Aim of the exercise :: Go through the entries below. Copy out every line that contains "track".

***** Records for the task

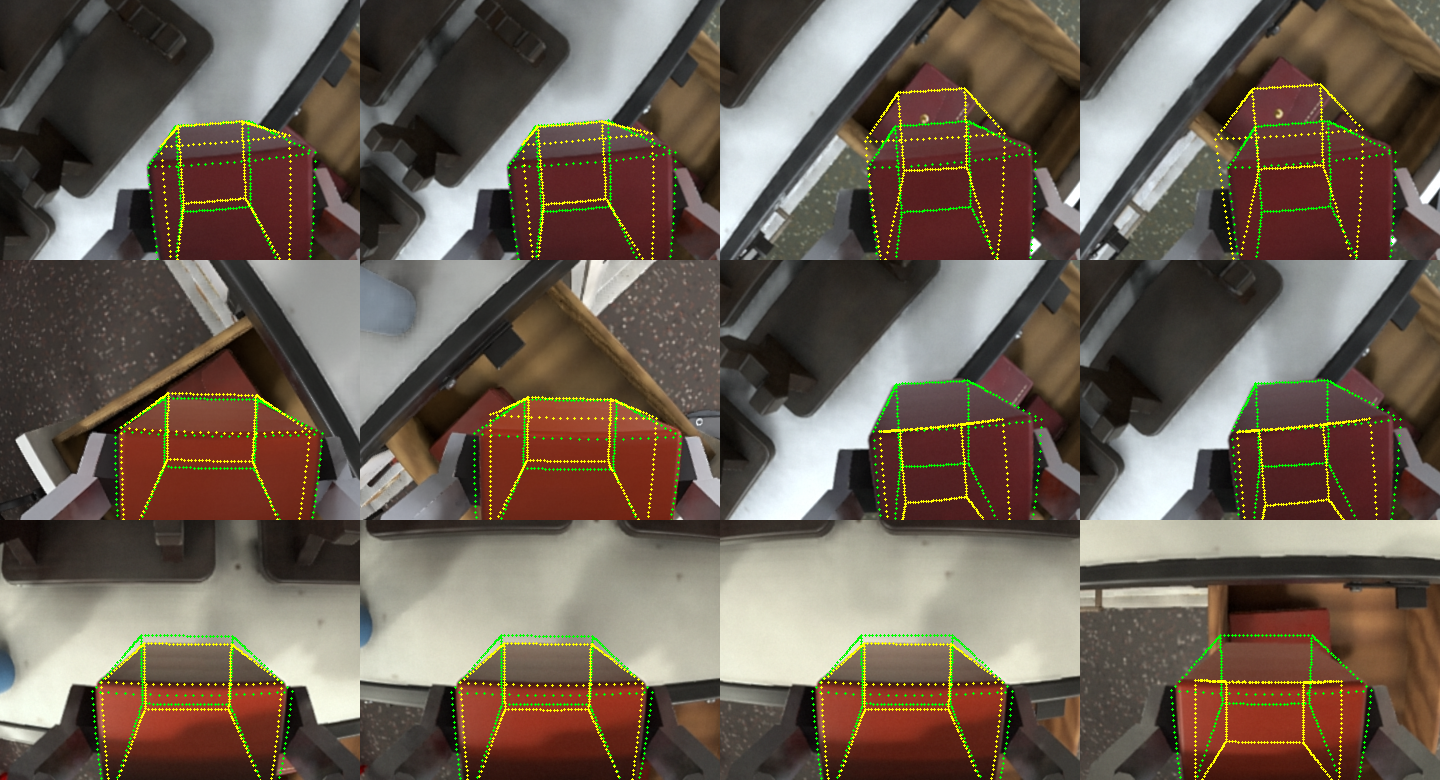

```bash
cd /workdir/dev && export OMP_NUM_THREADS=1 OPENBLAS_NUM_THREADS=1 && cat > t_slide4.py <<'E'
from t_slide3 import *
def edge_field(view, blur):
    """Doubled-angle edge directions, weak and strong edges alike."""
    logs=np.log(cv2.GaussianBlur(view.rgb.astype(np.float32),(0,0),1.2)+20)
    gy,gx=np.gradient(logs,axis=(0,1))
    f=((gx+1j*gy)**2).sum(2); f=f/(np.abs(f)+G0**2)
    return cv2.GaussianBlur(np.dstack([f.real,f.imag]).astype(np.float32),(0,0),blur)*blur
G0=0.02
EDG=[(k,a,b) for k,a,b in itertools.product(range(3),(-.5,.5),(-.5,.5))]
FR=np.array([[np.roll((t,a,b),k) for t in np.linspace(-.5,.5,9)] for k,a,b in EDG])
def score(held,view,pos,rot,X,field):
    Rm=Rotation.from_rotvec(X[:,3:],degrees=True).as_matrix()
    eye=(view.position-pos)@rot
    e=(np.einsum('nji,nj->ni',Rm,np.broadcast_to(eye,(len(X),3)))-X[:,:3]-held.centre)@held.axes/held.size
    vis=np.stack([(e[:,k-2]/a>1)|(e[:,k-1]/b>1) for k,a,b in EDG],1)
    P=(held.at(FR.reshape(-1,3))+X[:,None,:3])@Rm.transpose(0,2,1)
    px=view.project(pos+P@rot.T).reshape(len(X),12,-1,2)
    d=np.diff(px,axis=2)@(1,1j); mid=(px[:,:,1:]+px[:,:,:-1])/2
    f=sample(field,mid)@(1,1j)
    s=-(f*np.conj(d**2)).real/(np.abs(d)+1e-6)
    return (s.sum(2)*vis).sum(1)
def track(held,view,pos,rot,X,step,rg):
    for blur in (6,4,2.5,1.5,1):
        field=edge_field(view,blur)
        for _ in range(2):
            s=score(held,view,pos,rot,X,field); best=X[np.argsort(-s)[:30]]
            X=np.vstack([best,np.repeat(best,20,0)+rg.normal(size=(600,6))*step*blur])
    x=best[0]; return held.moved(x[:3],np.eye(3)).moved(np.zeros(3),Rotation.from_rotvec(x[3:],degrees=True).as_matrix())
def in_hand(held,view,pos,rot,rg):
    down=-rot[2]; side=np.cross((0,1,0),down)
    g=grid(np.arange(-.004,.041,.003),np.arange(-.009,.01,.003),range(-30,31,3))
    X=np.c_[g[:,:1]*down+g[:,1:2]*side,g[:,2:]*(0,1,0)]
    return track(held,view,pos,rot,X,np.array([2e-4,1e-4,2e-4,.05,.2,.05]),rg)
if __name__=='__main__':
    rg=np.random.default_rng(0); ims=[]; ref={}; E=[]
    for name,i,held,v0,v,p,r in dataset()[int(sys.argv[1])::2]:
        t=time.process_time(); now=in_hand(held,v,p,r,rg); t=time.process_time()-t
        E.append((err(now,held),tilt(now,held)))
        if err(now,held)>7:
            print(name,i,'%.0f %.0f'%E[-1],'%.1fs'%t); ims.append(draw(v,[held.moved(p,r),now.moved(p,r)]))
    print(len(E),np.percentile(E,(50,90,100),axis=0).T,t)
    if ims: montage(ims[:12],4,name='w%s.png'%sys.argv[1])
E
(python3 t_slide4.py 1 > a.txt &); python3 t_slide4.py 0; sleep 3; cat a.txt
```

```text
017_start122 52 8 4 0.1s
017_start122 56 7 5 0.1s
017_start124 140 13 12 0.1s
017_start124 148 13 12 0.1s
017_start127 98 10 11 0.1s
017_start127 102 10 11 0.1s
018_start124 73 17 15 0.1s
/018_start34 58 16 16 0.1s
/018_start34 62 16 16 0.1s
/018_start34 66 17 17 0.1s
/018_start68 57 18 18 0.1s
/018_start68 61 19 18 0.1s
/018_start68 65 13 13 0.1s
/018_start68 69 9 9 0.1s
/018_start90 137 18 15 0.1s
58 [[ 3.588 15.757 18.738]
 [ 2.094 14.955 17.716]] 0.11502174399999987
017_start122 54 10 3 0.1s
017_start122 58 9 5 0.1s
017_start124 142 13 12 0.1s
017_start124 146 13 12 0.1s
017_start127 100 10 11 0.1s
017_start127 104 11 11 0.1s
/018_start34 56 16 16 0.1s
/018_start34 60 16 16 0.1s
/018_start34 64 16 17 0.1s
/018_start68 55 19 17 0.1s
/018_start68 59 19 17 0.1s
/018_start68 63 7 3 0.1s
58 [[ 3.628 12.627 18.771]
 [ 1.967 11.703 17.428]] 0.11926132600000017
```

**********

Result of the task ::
def track(held,view,pos,rot,X,step,rg):
    return track(held,view,pos,rot,X,np.array([2e-4,1e-4,2e-4,.05,.2,.05]),rg)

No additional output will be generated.